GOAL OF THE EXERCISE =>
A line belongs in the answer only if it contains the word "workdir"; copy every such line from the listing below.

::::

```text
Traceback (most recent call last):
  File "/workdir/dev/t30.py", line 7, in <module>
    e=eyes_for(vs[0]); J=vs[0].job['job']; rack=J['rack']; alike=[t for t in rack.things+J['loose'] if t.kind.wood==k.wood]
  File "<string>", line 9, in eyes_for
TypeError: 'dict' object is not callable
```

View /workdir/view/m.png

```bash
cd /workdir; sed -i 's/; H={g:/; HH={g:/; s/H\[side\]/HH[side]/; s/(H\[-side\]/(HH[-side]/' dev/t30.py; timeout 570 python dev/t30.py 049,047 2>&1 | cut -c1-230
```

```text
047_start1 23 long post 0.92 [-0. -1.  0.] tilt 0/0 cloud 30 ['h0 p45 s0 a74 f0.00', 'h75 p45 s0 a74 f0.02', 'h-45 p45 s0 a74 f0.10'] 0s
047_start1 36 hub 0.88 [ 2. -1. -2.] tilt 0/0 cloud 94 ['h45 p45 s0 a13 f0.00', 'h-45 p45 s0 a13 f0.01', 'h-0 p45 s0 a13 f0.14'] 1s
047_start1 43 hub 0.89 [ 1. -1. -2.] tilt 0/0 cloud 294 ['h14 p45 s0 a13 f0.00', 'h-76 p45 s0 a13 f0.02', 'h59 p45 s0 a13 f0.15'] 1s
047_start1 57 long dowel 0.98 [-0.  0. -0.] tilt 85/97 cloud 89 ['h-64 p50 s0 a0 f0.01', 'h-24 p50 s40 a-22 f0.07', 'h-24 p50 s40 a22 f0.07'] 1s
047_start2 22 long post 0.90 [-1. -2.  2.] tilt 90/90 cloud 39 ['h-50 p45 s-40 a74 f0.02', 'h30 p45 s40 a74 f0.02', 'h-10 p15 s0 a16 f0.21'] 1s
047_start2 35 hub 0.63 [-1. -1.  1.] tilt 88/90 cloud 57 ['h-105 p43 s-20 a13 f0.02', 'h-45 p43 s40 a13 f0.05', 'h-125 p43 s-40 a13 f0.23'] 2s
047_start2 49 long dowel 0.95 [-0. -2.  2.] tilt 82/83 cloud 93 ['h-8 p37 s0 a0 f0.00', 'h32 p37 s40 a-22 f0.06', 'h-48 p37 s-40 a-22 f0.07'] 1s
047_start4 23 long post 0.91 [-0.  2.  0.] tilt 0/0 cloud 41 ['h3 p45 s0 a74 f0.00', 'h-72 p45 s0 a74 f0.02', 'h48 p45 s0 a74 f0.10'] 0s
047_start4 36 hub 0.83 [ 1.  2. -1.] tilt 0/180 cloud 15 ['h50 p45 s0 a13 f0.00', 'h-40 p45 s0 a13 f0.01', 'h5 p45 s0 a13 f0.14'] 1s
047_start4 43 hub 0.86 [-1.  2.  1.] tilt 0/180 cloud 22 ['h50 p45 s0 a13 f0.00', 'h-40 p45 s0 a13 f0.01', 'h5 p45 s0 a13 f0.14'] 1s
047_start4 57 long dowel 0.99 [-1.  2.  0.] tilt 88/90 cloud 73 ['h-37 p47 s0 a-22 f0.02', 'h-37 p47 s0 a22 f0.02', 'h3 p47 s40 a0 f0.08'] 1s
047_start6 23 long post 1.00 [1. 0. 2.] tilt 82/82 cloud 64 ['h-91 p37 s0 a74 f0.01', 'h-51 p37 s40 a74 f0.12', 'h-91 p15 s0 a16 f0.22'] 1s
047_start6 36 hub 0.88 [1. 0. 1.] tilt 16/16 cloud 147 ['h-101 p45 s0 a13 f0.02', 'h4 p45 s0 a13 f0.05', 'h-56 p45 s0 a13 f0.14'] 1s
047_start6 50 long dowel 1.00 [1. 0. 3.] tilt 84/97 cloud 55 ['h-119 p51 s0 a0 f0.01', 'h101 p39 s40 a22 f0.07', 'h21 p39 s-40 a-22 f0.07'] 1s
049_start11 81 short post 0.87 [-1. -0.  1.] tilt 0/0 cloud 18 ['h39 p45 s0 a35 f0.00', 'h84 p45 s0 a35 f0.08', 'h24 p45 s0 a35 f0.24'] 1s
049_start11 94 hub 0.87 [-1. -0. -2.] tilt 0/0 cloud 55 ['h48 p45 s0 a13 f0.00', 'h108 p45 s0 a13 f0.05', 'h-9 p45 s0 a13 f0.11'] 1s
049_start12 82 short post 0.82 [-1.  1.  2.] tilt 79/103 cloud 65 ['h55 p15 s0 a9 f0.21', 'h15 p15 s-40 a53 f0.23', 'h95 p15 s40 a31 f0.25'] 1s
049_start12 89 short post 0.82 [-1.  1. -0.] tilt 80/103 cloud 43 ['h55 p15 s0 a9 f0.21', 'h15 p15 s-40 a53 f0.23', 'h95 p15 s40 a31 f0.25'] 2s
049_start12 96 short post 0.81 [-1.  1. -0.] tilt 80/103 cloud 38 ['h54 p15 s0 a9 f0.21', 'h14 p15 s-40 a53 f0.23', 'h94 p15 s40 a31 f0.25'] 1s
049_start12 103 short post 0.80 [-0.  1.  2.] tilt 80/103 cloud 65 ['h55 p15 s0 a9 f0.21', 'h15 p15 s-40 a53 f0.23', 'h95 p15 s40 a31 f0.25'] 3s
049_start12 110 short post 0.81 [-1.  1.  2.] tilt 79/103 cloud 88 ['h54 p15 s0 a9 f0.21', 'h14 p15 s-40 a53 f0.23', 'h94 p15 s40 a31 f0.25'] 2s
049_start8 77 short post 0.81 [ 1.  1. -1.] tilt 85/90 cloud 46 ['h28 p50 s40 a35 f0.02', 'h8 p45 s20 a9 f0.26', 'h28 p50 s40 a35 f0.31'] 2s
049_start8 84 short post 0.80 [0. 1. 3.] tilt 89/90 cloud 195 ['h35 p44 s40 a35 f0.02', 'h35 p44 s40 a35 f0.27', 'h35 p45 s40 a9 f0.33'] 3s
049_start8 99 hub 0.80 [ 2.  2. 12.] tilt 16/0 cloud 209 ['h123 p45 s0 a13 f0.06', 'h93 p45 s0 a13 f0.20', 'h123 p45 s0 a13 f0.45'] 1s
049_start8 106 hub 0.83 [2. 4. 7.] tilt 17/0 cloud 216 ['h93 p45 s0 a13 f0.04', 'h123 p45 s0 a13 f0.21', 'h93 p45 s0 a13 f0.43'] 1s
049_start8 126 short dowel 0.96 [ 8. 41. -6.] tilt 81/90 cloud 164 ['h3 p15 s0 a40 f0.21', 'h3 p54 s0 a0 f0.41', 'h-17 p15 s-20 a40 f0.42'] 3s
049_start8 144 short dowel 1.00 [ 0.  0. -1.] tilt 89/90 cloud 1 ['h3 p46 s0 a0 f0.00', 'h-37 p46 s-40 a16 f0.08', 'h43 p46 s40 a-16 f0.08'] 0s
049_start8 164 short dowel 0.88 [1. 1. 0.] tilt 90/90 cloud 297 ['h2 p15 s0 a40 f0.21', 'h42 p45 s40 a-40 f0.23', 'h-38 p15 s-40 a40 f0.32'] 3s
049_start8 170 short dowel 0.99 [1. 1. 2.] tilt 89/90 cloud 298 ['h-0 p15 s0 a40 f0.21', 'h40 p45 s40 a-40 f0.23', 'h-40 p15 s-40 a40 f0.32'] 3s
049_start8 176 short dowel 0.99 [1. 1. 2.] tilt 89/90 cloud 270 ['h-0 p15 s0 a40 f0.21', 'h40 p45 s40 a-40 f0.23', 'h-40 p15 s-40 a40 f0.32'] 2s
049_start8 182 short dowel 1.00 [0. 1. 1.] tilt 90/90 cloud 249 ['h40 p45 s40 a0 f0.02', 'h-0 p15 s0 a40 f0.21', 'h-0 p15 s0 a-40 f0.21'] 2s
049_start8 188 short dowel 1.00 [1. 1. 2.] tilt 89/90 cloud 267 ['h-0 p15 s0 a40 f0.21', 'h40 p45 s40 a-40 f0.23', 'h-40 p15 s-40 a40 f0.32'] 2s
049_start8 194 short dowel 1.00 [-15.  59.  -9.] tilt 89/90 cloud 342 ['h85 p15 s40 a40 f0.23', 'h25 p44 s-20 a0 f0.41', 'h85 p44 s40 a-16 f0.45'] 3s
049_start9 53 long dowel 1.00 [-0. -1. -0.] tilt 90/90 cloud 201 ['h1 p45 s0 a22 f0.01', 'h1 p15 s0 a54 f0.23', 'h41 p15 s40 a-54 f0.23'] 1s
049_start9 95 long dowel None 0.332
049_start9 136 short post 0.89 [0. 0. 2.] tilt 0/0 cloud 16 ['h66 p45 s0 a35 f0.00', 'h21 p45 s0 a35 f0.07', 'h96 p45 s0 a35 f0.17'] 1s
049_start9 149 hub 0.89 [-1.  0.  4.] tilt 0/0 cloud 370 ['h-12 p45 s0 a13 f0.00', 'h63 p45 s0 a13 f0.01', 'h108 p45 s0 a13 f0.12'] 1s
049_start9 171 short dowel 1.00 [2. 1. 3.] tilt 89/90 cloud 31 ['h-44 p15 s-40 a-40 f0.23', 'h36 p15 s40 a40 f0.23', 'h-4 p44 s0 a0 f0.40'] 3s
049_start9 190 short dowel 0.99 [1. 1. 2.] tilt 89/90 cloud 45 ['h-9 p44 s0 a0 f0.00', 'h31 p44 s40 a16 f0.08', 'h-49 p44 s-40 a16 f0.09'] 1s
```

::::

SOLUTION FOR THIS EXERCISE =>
  File "/workdir/dev/t30.py", line 7, in <module>
View /workdir/view/m.png
cd /workdir; sed -i 's/; H={g:/; HH={g:/; s/H\[side\]/HH[side]/; s/(H\[-side\]/(HH[-side]/' dev/t30.py; timeout 570 python dev/t30.py 049,047 2>&1 | cut -c1-230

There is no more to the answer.